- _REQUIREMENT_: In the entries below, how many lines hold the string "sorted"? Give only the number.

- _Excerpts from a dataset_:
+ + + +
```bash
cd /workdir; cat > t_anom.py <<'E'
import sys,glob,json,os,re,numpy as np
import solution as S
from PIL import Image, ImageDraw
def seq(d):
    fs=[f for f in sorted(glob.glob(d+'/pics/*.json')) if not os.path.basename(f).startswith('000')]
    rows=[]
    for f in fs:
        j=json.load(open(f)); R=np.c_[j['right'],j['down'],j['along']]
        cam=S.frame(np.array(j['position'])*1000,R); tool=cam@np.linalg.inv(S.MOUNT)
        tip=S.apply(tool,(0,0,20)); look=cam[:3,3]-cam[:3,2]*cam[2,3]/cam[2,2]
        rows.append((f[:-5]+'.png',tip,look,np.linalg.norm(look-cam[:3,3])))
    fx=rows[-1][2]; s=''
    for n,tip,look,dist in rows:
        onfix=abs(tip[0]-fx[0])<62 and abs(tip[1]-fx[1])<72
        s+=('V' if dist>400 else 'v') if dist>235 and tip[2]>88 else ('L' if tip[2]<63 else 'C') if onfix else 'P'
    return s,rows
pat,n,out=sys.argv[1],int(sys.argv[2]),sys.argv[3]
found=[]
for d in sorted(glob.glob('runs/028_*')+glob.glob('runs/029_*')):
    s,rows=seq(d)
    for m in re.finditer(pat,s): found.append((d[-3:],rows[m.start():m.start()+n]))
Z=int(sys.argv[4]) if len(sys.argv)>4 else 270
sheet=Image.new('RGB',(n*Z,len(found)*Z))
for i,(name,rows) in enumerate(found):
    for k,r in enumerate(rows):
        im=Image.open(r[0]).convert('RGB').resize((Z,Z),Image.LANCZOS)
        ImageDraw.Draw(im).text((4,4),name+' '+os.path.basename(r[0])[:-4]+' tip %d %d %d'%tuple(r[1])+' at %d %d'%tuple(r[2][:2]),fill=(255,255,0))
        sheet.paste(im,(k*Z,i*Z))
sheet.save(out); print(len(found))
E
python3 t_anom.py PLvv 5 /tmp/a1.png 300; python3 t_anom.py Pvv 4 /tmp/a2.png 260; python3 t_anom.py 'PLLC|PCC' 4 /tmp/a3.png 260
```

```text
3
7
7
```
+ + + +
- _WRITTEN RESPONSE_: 2